Schwarz und Grau: Erneuerung, Mysterium, Tod & Verlassenheit 
Weiß: Reinheit, Licht & Leere 
Rot: Liebe, Kraft, Leidenschaft, Mut & Wut 
Blau: Frieden, Gelassenheit, Entspannung, Langeweile, Lähmung 
Gelb: Heiterkeit, Erleuchtung, Weisheit, Angst & Selbstüberschätzung 
Grün: Natur, Wachstum, Hoffnung, Macht, Ehrgeiz & Unehrlichkeit 
Violett: Inspiration, Spiritualität, Magie, Melancholie, Ehrgeiz & Leid 

Bedeutung von Zahlen

Als ein weiterer Teil der Geometrie lassen sich Zahlen ebenfalls in Mandala Tattoos wiederfinden: 

  • Die Zahl Eins kann für Gott, das menschliche Individuum selbst oder für den Anfang und Ursprung stehen 
  • Ruhe, Vitalität, Antrieb und Selbsterkenntnis wird in der Drei wiedergefunden 
  • Die Zahl Fünf kann für die innere Mitte und für Liebe stehen sowie für Ying und Yang 
  • Für Gleichgewicht, Harmonie und Wiedergeburt ist die Acht repräsentativ.

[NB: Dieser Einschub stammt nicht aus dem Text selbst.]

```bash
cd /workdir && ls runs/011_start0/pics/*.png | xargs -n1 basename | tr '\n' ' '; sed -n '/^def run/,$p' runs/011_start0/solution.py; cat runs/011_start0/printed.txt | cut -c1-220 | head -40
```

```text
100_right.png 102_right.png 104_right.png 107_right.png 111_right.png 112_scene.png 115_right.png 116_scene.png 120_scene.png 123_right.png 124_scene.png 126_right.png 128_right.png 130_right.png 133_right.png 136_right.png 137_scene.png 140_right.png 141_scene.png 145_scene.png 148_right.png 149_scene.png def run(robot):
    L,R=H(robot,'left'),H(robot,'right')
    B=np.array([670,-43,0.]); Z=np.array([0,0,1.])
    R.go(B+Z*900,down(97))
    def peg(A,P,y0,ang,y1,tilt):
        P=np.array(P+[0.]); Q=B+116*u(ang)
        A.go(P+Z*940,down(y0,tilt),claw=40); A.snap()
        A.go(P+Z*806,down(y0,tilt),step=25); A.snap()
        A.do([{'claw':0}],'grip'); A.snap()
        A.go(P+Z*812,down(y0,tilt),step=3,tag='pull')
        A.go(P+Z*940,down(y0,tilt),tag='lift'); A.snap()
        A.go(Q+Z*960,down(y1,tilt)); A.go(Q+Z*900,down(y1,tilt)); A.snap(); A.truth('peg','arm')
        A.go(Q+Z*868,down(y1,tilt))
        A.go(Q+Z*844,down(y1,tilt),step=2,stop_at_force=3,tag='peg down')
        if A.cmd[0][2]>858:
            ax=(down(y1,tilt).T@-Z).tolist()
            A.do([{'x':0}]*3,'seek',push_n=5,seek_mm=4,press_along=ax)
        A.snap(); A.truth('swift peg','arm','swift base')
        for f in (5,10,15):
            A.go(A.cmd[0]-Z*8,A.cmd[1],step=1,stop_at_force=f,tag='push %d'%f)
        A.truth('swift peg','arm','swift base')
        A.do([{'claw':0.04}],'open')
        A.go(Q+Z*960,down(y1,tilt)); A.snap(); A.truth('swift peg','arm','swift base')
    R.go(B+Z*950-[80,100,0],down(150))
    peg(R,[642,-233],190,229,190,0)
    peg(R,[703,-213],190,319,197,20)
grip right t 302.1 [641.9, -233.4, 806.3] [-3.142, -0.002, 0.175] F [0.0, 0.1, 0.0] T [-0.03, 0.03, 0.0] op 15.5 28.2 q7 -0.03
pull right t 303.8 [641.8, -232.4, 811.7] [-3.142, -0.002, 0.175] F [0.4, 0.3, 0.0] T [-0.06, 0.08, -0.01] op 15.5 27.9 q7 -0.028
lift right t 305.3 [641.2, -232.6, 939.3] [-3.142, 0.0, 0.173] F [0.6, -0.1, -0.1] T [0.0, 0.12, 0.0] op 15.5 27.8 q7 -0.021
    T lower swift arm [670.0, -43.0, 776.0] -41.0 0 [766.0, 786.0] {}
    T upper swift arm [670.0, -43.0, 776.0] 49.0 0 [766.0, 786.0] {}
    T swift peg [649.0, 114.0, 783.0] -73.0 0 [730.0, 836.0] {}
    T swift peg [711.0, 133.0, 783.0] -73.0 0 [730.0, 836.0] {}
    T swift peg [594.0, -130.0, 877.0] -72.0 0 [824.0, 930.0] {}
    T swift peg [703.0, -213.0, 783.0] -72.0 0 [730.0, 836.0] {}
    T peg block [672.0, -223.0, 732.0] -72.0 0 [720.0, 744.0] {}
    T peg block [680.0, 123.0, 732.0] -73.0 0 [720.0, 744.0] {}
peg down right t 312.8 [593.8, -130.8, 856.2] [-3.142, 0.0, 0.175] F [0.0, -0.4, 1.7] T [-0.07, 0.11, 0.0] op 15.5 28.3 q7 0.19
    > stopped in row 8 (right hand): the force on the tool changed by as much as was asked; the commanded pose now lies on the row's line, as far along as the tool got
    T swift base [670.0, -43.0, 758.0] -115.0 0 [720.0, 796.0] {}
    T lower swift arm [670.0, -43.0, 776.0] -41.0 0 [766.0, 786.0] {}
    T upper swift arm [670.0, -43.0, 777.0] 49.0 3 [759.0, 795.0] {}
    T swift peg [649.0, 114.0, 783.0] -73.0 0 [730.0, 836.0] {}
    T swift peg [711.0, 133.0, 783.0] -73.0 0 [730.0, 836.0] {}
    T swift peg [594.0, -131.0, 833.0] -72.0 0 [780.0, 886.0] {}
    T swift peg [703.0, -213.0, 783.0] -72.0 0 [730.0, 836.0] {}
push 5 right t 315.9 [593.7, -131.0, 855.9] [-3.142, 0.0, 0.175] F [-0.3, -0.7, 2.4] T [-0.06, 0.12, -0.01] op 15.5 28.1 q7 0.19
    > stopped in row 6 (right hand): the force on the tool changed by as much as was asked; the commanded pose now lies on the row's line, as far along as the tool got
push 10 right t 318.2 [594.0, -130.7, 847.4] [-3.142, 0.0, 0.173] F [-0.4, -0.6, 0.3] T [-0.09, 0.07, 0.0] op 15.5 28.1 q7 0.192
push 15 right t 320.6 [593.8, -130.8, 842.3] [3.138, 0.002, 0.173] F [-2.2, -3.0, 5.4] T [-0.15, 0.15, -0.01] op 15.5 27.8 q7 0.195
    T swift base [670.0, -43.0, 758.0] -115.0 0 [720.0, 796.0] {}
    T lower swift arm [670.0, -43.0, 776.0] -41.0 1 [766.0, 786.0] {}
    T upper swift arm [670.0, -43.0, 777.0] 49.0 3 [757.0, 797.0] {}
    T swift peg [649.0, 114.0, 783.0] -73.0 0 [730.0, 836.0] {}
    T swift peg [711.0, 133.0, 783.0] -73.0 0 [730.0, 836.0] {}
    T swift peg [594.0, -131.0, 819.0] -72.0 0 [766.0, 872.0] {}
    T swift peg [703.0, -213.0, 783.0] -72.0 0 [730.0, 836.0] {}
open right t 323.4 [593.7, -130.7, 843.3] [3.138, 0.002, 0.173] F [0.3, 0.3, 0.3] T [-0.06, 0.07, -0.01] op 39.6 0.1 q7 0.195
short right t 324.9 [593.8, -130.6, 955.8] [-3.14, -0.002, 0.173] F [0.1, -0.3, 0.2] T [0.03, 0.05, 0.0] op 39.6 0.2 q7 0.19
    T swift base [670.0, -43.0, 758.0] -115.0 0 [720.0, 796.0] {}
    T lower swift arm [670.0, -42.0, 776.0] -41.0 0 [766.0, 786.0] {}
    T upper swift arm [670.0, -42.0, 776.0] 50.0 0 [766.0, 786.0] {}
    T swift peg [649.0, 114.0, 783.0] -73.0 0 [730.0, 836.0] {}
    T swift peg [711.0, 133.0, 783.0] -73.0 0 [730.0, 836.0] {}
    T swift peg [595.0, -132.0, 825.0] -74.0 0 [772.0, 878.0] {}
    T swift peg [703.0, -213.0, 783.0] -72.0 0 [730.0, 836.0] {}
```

Am bekanntesten ist sie aber wohl als Symbol für Unendlichkeit 
  • Als Symbol für Chaos, Übergang und Konflikte wird die Elf genutzt 

Mandala Motiv: die Lotus Blume

Lots Tattoo auf dem Unterarm
Quelle: Instagram @lyia_tattoo

Besonders beliebt sind bei Frauen Blumen und Blüten Mandalas. Hier ist wohl die „Blume des Lebens“ das bekannteste Motiv, welches aus insgesamt 19 Kreisen ein Gesamtbild ergibt. Da auch Blumen eine gewisse Symmetrie ausstrahlen, eignen sie sich besonders gut für Mandala Designs. Zur Inspiration wird hier deshalb häufig auf die Lotus Blume zurückgegriffen, welche als ein Symbol für Reinheit und Treue gilt. Im Buddhismus steht sie für den Weg vom Menschlichen zum Göttlichen.

Moderne Interpretation

Heute funktionieren die Mandala Tätowierungen losgelöst von ihren ursprünglichen religiösen Bedeutungen und sind weniger damit verbunden. An Stelle dessen dienen sie meist rein ästhetischer Körperkunst mit dekorativem Charakter.